Here is a simple example:



A bolt of raw adrenaline shot through Jack's veins. He jerked his rifle to his shoulder, sighted on the tiger's heart, and squeezed the trigger. "Die, you bastard!"



Now let's analyze this. Note the three parts of the Reaction:



Feeling: "A bolt of raw adrenaline shot through Jack's veins." You show this first, because it happens almost instantly.

Reflex: "He jerked his rifle to his shoulder . . ." You show this second, as a result of the fear. An instinctive result that requires no conscious thought.

Rational Action and Speech: ". . . sighted on the tiger's heart, and squeezed the trigger. 'Die, you bastard!'" You put this last, when Jack has had time to think and act in a rational way. He pulls the trigger, a rational response to the danger. He speaks, a rational expression of his intense emotional reaction.

It is legitimate to leave out one or two of these three parts. (You can't leave out all three or you have no Reaction.) But there is one critical rule to follow in leaving parts out: Whatever parts you keep in must be in the correct order. If there is a Feeling, it must come first. If there is a Reflex, it must never come before a Feeling. If there is some Rational Action, it must always come last. This is simple and obvious and if you follow this rule, your Reactions will be perfectly structured time after time.



And after the Reaction comes . . . another Motivation. This is the key. You can't afford to write one perfect MRU and then be happy. You've got to write another and another and another. The Reaction you just wrote will lead to some new Motivation that is again external and objective and which you will write in its own paragraph. Just to continue the example we've created so far:



The bullet grazed the tiger's left shoulder. Blood squirted out of the jagged wound. The tiger roared and staggered, then leaped in the air straight at Jack's throat.
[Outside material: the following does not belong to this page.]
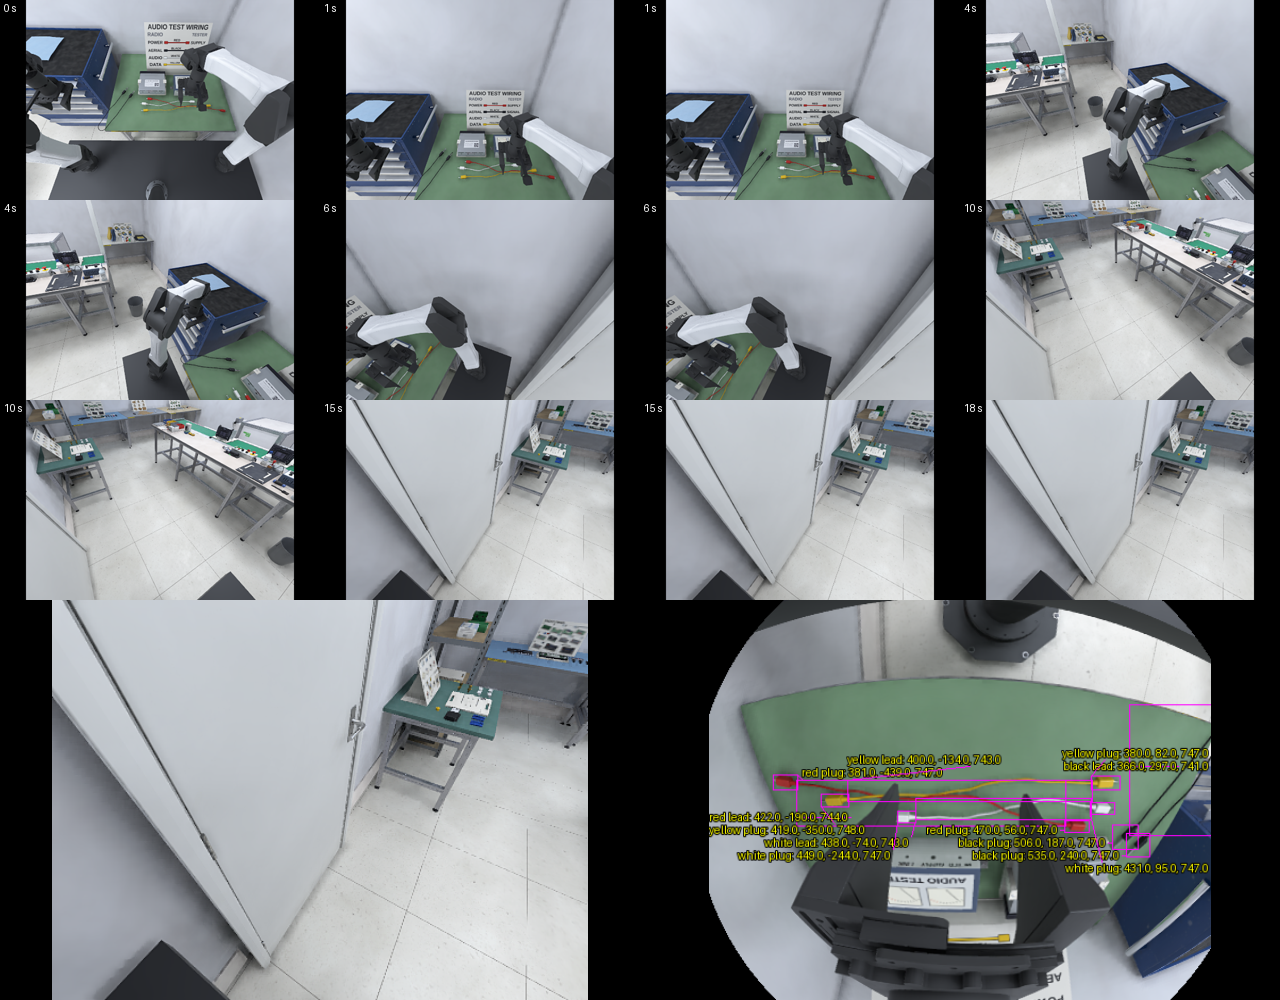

Note that the Motivation can be complex or it can be simple. The only requirement is that it be external and objective, something that not only Jack can see and hear and feel but which any other observer could also see and hear and feel, if they were there.



The important thing is to keep the alternating pattern. You write a Motivation and then a Reaction and then another Motivation and then another Reaction. When you run out of Motivations or Reactions, your Scene or Sequel is over. Don't run out too soon. Don't drag on too long.



Write each Scene and Sequel as a sequence of MRUs. Any part of your Scene or Sequel which is not an MRU must go. Cut it ruthlessly. Show no mercy. You can not afford charity for a single sentence that is not pulling its weight. And the only parts of your scene that pull their weight are the MRUs. All else is fluff.